Parsa Saei
Parsa Saei

Reputation: 1443

Reduce Latency For HLS Streaming FFMPEG

I used hls streaming via ffmpeg.
In start of streaming delay exists for few seconds.
when I want to have straming from a 4k video in stream during very delays exist.
What I can to do?

Upvotes: 4

Views: 21699

Answers (4)

Pierz
Pierz

Reputation: 8168

There's various options to control latency in ffmpeg (see this question for some examples) for HLS and other streaming formats. The 'community' Low Latency (LHLS) was supported in one of the main HLS players (hls.js) but is has now been deprecated it in favour of Apple's Low Latency HLS.

Upvotes: 3

user18726875
user18726875

Reputation:

LHLS isn't that "awesome" in my opinion. See, normally HLS is encoded in 6 seconds long segments, with LHLS it's recommended to set this down to 2 seconds. Now, this is the part where it gets tricky. If you have a bunch of users and a couple of web servers to deliver the segments, what do you think how it will look like if your segments are only 2 sec. long? It will look like your servers are under a DDOS attack as you have to deliver more than 2x the segments as the slicing is down to 2 sec. I personally use 9 second long segments and have my player setup to buffer at least 2-3 minutes of the video. So there is enough time to get the 9 seconds long segments in the background (VideoJS here).

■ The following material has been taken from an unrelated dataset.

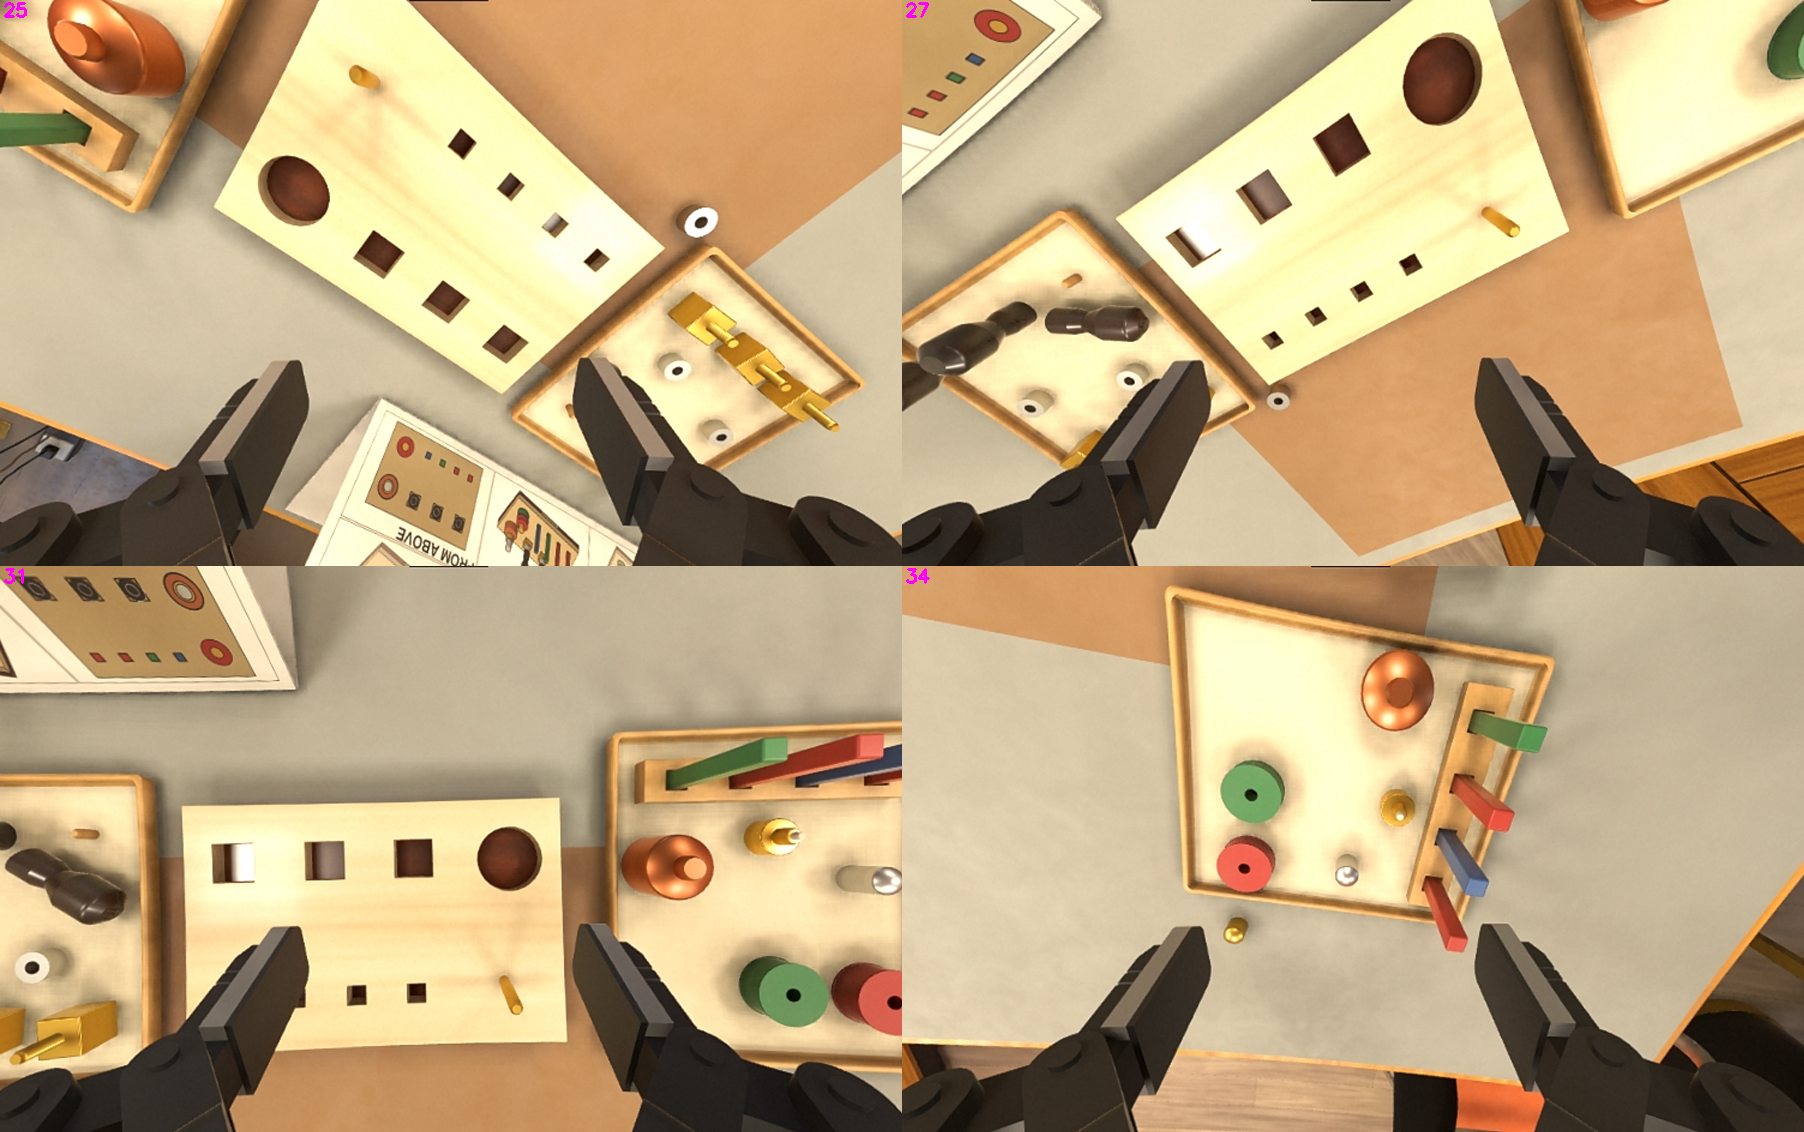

Besides, with 9 seconds long segments, you generating less http requests by the client. If you are running on CloudFlare as your CDN provider for example, maybe with a Cloudflare Load balancer enabled, you also have to pay less as you generate fewer requests, cheers.

Upvotes: 1

Brad
Brad

Reputation: 163612

4k video

...

In start of streaming delay exists for few seconds

Yes, of course it does. It takes time to buffer enough data for playback of the very high bitrates. Not only that but your HLS player is typically going to need a few segments before decoding even starts. As @iangetz says, you can reduce the segment length but now you're going to have even more overhead due to all the extra HTTP requests.

Reduce Latency For HLS Streaming

Don't use HLS. HLS, nor any other segmented streaming protocol (like DASH) is optimized for low latency. It's optimized for re-use of HTTP CDNs, for playback that can survive a network change (such as when you go from WiFi to LTE), and for client-selectable (often dynamically) quality.

The very nature of a segmented protocol requires relatively large buffers to be chunked out and then uploaded to the server/CDN individually. This is really useful, but not a good tradeoff if you require low latency.

If latency matters to you, you need an entirely different technology. Take a look at WebRTC. With this technology, the video streams in real time, codecs are optimized for latency over quality, and reliability is reduced in favor of latency. It also requires a significant investment in distribution infrastructure.

I can't imagine a situation where someone who cares about 4k video thinking that a reduction in quality is going to be worth the tradeoff for low latency. You cannot have everything you want... you must choose what is actually important to you and optimize from there. If you want low latency, you're going to have to reduce your quality and spend a lot of money and time on infrastructure to support the effort. If you want high quality and reliable streams, you can keep good encoding parameters while using DASH (or HLS) for distrubtion on existing HTTP-based CDNs.

Upvotes: 12

iangetz
iangetz

Reputation: 512

That is likely the player filling its buffer with enough content before it starts playing.

You could reduce the video segment size with 'hls_time' so each segment downloads faster but this incurs more HTTP requests to your server. Additionally, you can reduce the first segment with 'hls_init_time' and leave other segments as-is.

http://ffmpeg.org/ffmpeg-all.html#hls-1

hls_init_time seconds Set the initial target segment length in seconds. Default value is 0. Segment will be cut on the next key frame after this time has passed on the first m3u8 list. After the initial playlist is filled ffmpeg will cut segments at duration equal to hls_time

hls_time seconds Set the target segment length in seconds. Default value is 2. Segment will be cut on the next key frame after this time has passed.

Another option is to reduce the amount of buffer your player requires before it starts playback. I'm not sure what player you're using but most have this option.